I am a novice at this , so all help is much appreciated !
<Mmm, please read here:
http://wetwebmedia.com/formalinart.htm
and here:
http://wetwebmedia.com/brooklynellosisart.htm
and the principal linked files above. Bob Fenner>
Fish with Brooklynella, other protozoan 11/12/06
Hi,
Can someone help us out. We have a 180 gallon tank with live rock and sps coral.
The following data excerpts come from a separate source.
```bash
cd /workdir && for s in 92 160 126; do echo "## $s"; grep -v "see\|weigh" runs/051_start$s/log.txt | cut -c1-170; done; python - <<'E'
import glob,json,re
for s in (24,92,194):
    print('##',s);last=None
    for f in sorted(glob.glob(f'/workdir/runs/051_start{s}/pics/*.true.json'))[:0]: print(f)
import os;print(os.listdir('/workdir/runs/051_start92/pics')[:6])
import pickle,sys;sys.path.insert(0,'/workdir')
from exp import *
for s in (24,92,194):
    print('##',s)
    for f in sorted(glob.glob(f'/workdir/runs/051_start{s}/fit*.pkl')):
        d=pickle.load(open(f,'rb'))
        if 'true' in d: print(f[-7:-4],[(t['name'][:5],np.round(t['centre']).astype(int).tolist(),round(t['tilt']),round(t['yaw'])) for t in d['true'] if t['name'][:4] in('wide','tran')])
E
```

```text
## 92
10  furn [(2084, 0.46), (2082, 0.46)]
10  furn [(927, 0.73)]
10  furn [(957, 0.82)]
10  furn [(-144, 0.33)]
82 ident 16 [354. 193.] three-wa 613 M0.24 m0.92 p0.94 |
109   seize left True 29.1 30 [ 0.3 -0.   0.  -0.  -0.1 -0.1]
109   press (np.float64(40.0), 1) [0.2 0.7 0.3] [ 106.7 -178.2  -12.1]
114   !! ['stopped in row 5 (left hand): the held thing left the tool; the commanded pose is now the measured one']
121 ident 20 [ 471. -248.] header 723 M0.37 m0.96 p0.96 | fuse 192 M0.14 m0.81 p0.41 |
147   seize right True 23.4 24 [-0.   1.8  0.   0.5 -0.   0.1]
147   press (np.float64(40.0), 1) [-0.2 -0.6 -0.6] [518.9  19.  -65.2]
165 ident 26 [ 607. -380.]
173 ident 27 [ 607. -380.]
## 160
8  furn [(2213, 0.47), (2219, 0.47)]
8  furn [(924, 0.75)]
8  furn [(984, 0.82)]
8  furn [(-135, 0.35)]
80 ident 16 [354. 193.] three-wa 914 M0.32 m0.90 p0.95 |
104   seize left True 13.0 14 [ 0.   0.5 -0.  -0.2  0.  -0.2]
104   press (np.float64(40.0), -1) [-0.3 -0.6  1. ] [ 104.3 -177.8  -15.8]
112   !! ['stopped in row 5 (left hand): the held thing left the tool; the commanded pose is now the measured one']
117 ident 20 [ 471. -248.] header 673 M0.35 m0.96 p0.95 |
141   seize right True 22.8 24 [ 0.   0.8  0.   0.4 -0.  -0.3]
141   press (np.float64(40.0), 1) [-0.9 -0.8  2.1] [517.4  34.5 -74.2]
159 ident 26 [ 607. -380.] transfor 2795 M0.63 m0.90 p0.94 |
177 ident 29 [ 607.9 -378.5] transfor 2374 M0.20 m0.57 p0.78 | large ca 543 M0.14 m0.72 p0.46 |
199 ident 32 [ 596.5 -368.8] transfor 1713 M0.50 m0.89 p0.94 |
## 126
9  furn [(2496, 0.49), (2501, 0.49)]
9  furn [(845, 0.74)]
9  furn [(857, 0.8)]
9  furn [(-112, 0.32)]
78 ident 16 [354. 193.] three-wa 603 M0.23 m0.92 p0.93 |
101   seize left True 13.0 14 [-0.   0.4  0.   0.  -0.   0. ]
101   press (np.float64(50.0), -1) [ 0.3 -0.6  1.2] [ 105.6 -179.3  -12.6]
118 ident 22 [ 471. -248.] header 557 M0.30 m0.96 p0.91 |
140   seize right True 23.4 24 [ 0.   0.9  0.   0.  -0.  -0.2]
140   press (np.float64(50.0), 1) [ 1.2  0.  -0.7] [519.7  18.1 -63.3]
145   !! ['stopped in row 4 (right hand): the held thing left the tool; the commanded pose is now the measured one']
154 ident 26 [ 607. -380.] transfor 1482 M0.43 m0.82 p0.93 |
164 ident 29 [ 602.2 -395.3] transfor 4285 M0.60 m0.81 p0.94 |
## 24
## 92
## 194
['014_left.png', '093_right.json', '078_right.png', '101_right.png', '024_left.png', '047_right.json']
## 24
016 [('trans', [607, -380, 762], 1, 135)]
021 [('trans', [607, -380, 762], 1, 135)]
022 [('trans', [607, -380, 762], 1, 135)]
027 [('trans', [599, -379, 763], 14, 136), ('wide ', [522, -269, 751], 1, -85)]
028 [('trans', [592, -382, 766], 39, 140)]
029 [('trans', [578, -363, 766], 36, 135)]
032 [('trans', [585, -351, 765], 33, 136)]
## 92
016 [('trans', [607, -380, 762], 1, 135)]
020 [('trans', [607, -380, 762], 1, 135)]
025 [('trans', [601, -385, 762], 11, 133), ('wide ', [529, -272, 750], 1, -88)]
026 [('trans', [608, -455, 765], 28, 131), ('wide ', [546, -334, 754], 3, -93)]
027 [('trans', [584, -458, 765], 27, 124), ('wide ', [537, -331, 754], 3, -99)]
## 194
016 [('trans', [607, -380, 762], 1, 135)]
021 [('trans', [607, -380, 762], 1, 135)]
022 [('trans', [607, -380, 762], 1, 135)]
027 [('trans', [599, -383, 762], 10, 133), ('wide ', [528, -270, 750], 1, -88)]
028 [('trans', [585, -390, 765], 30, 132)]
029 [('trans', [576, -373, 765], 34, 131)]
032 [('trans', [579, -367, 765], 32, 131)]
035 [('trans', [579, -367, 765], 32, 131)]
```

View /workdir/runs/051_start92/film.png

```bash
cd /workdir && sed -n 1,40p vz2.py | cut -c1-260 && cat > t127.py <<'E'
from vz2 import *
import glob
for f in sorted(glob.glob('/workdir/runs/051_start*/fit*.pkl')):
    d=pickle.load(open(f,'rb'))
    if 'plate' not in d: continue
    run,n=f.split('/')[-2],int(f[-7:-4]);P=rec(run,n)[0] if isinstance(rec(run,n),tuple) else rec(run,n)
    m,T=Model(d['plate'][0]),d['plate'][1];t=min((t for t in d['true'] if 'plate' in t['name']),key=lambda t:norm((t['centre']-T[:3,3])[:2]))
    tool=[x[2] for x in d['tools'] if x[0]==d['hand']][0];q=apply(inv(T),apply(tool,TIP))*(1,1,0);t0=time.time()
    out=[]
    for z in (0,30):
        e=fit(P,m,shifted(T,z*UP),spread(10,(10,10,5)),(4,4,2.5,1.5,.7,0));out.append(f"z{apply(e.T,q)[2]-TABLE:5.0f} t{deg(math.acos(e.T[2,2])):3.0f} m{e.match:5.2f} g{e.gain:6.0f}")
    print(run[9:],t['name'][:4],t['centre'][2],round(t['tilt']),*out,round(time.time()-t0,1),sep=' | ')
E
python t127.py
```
We seem to be having a problem with Brooklynella. We lost a hog fish, Nemo,
copper band, and about to lose more.
<This is likely another protozoan here...>
We are currently setting up a quarantine tank and will be trying to remove the
fish. We will treat with a Formalin dip. Please let us know how many times this
must be done or is it a one time dip. Please let me know how much to use also.
Thanks,
Cindy
<Mmm, three times... moving the livestock into all new water/non-infested system
after... one ounce of stock (37% solution) to a gallon of water (matched pH,
temperature...). Bob Fenner>
Imperator Angel Regurgitating Food After Ich <treatment> Episode
5/8/06
Hello,
<Hi there>
Thank you for the wonderful website. It is truly my reference of
choice.
My 150 gallon FOWLR had been running for over a year with no problems or disease
outbreaks until a water/electric event occurred that tripped the breaker for
several hours while I was at work. The tank dropped to 70-degrees by the time I
got home. I lost a yellow tang three days later and my large Imperator Angel
became infested with Ich.
<... the crypt must have been present...>
I treated in QT with
freshwater dips, UV sterilization, and Formalin followed by CopperSafe for ten
days. He refused to eat while in QT.
<Happens>
I returned him to the display tank and he has generally been free of visible
Ich for about ten days now.
However, he does not express outward interest in food. I have to introduce food
to him with a feeding stick. He will generally go for it when it's near his
mouth. However, when he takes it, he seems to "chew" on it for quite some
time. After he swallows it, his breathing becomes very rapid for the next few
minutes. Eventually, he struggles a bit and shoots the food out of his
mouth. Any thoughts on what is happening here?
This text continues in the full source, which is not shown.